As shown in Table A2—Appendix A and Figure 6, the CRI scores are in a range between −63 and +92. Based on the ranking, the descending sort of the districts in urban municipal areas is illustrated as D4 > D1 > D5 > D2 > D3 > D15 > D12 > D14 > D6 > D11 > D8 > D7 > D16 > D10 > D20 > D13 > D22 > D18 > D17 > D19 > D21 > D9. In addition, districts D4, D1, D5, D2, and D3 are regarded as the best (41% coverage), districts D15, D12, D14, D6, and D11 are considered as the moderate (15% coverage), districts D8, D7, D16, D10, D20, and D13 are regarded as the low (14% coverage), and districts D22, D18, D17, D19, D21, and D9 are considered as the least resilient (30% coverage). Furthermore, urban districts have even been classified into WWZ (15991 ha), ECZ (17487 ha), CZ (11198 ha), DTZ (9435 ha), and NZ (7151 ha) based on their urban functionality. Accordingly, EC and NZ are regarded as the biggest and smallest functional zones covering nearly 29 and 12% of the total urban areas in Tehran, respectively.

3.5. Mapping CRI

All of the municipal districts in Tehran were ranked from top to bottom and classified into the intended resilience classes from most to least resilient (Figure 7) after visualizing resilience indicators based on their entity (Figure 8).

4. Discussion

Urban resilience is considered as a complex and challenging issue, though measurable, which can be addressed subjectively, unlike most studies conducted in this field. The studies which internalize the resilience theory by their own language are increasingly assorted. In this regard, the paradigm of scale, dimensionality, and timeline is regarded as a controversial matter among the scientific community. The present study aims to analyze the current knowledge and understandings by assessing Tehran’s resilience over its 22 municipal districts. Conducting a single-hazard study plays a significant role in focusing on urban resilience to climate change and measuring the levels of preparedness as long as the hazards turn up. Accordingly, an EFA was enrolled based on PCA and Varimax as factor extraction and rotation methods.

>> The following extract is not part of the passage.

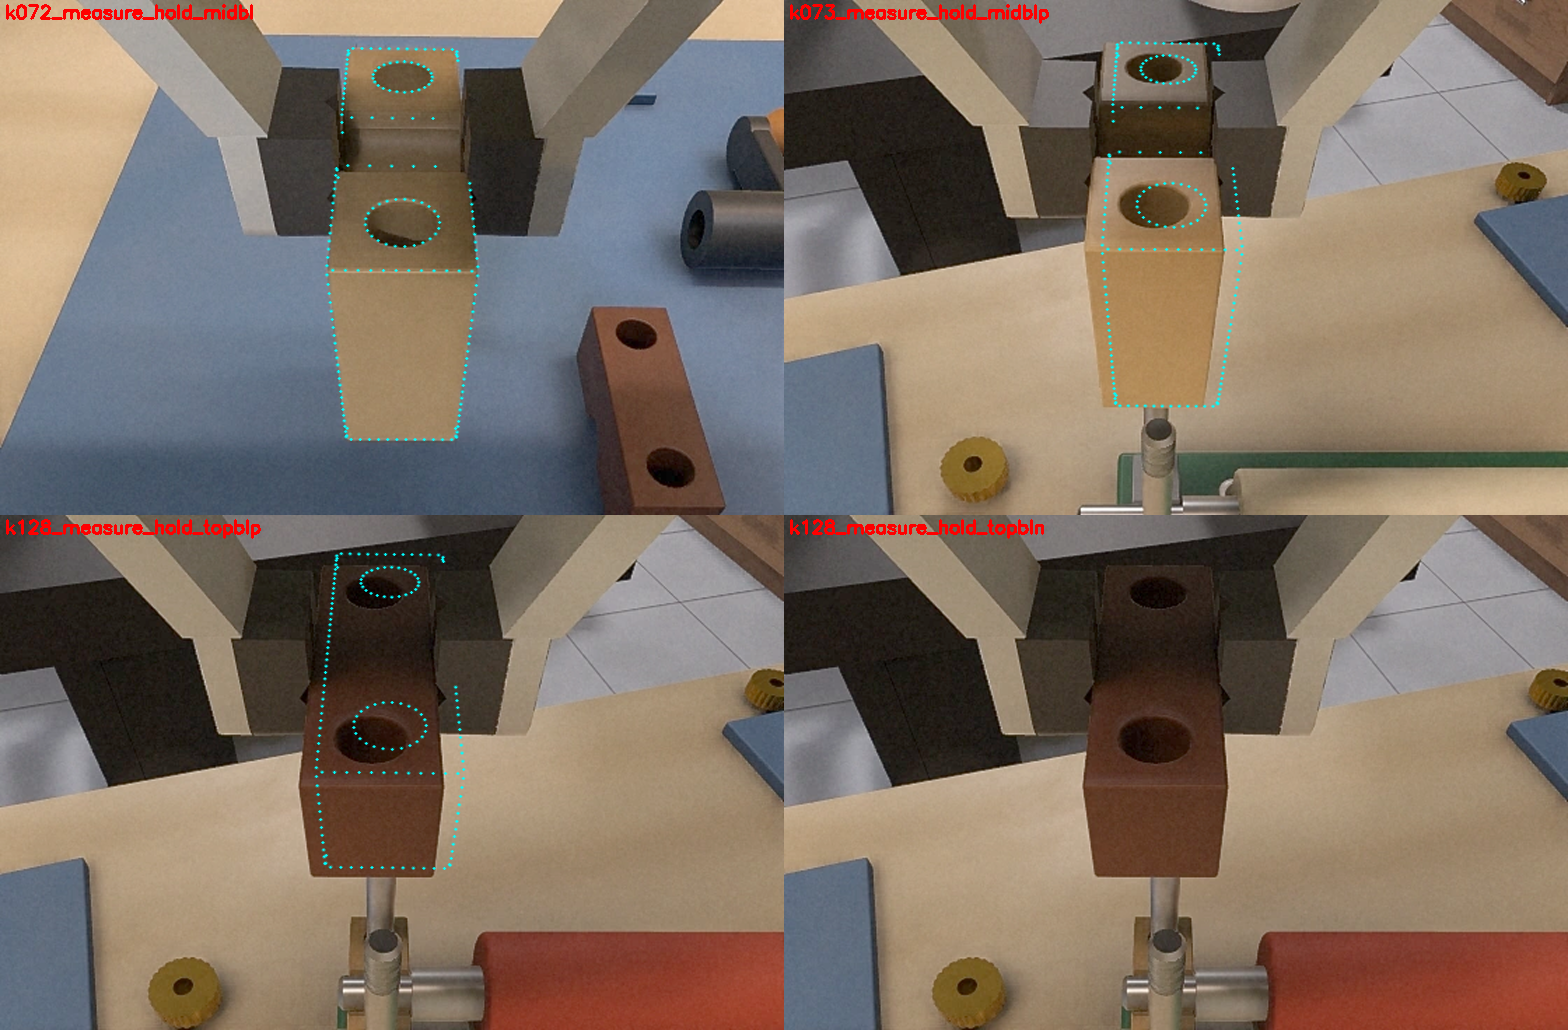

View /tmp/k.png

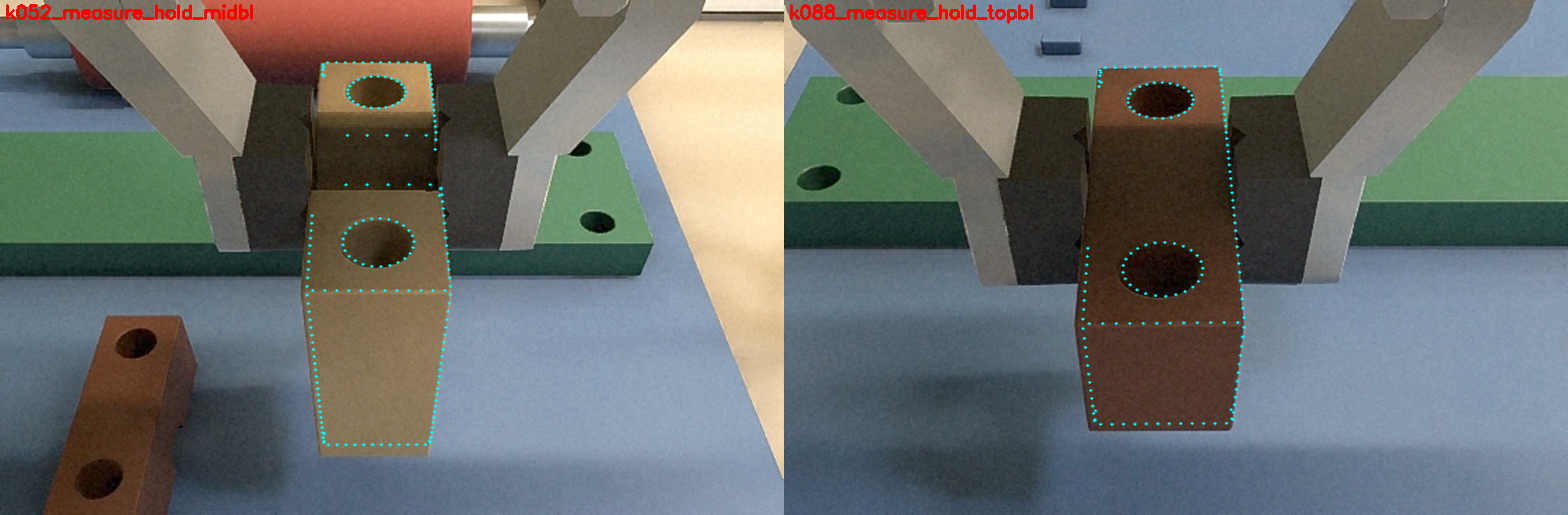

The CRI proved to be a robust and informative framework due to its flexibility, integration, and applicability, although the multidimensional index (CRI) presented is not considered as the perfect instrument in characterizing climate resilience in urban areas. Based on the aforementioned studies, a list of resilience indicators was shortlisted based on data availability and veracity. Towards this aim, the urban system was defined having four resilience components including SCR, ER, IIR, and EER, and the 22 manifest indicators were assigned. Then, pre-processing was conducted to examine whether the inter-dependence and the adequacy tests complied well (KMO = 0.89, Bartlett sig 0.00).

The datasets utilized to characterize the resilience of Tehran, as the capital and the most populous city in Iran, demonstrated a normal pattern related to distributing all of the resilience indicators except for critical infrastructure vulnerability (I17) and slope (I21). Few outliers were observed on SCR and EER components after evaluating the data descriptively. In fact, the ER was regarded as a nearly zero-content outlier component. Based on the coefficient of variation (CV), life expectancy (I6) was considered as the most centralized variable, while access to urban services (I16) and infrastructure vulnerability (I17) were regarded as the most decentralized ones.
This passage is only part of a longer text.